Opinion
1999-07768
Submitted September 12, 2003.
October 14, 2003.
Appeal by the defendant from a judgment of the Supreme Court, Richmond County (Rooney, J.), rendered July 28, 1999, convicting him of murder in the second degree and criminal possession of a weapon in the second degree, upon a jury verdict, and imposing sentence.
Lynn W. L. Fahey, New York, N.Y. (Steven R. Bernhard of counsel), for appellant.
William L. Murphy, District Attorney, Staten Island, N.Y. (Karen F. McGee and Daniela Conti-Maiorana of counsel), for respondent.
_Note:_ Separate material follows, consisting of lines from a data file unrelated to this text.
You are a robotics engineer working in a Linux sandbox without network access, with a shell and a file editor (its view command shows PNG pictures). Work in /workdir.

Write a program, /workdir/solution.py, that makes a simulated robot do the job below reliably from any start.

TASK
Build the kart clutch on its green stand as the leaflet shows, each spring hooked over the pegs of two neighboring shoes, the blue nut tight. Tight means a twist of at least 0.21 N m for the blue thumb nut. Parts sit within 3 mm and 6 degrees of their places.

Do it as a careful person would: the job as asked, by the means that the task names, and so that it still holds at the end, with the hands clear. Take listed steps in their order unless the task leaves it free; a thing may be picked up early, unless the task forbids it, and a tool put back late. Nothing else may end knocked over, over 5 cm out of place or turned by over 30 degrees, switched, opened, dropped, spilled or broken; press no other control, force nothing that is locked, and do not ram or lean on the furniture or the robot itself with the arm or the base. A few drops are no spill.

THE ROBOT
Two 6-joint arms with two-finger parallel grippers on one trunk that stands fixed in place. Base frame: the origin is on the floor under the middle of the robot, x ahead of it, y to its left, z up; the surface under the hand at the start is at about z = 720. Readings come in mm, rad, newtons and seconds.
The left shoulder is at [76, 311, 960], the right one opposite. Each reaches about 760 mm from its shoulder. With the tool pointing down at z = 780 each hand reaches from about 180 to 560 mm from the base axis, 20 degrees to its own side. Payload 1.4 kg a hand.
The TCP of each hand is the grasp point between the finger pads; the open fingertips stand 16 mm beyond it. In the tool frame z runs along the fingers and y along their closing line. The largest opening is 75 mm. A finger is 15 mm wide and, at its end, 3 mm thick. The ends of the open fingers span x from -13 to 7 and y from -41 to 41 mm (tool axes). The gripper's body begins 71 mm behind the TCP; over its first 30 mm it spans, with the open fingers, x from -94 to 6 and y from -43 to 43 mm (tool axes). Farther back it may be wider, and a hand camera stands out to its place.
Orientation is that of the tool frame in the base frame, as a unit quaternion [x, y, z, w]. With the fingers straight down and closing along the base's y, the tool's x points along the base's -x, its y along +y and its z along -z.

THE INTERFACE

Before: FRED T. SANTUCCI, J.P., SONDRA MILLER, LEO F. McGINITY, ROBERT W. SCHMIDT, JJ.
DECISION ORDER
ORDERED that the judgment is affirmed.
The defendant's contention that the People failed to prove by legally sufficient evidence that he intended to cause the victim's death is unpreserved for appellate review as he failed to specifically raise this claim in his motion for a trial order of dismissal ( see CPL 470.05; People v. Gray, 86 N.Y.2d 10, 19; People v. Bedford, 296 A.D.2d 553; People v. Ruiz, 211 A.D.2d 829). Moreover, his post-trial motion to set aside the verdict was insufficient to preserve the legal sufficiency of the evidence for appellate review ( see People v. Padro, 75 N.Y.2d 820; People v. Slavin, 299 A.D.2d 499; People v. Palompelli, 296 A.D.2d 557). In any event, viewing the evidence in the light most favorable to the prosecution ( see People v. Contes, 60 N.Y.2d 620), we find that it was legally sufficient to establish the defendant's guilt of murder in the second degree beyond a reasonable doubt ( see Penal Law § 125.25; People v. Robertson, 302 A.D.2d 956, lv denied 100 N.Y.2d 542). The defendant's intent to kill was manifest by his act of repeatedly firing at the vehicle which he knew was occupied by the victim and three other passengers — one of whom had just assaulted the defendant — at close range ( see People v. Hogan, 219 A.D.2d 672; People v. Nance, 175 A.D.2d 185; People v. Culpepper, 118 A.D.2d 866). Moreover, upon the exercise of our factual review power, we are satisfied that the verdict of guilt was not against the weight of the evidence ( see CPL 470.15).
The defendant's remaining contention is unpreserved for appellate review and, in any event, without merit.
SANTUCCI, J.P., S. MILLER, McGINITY and SCHMIDT, JJ., concur.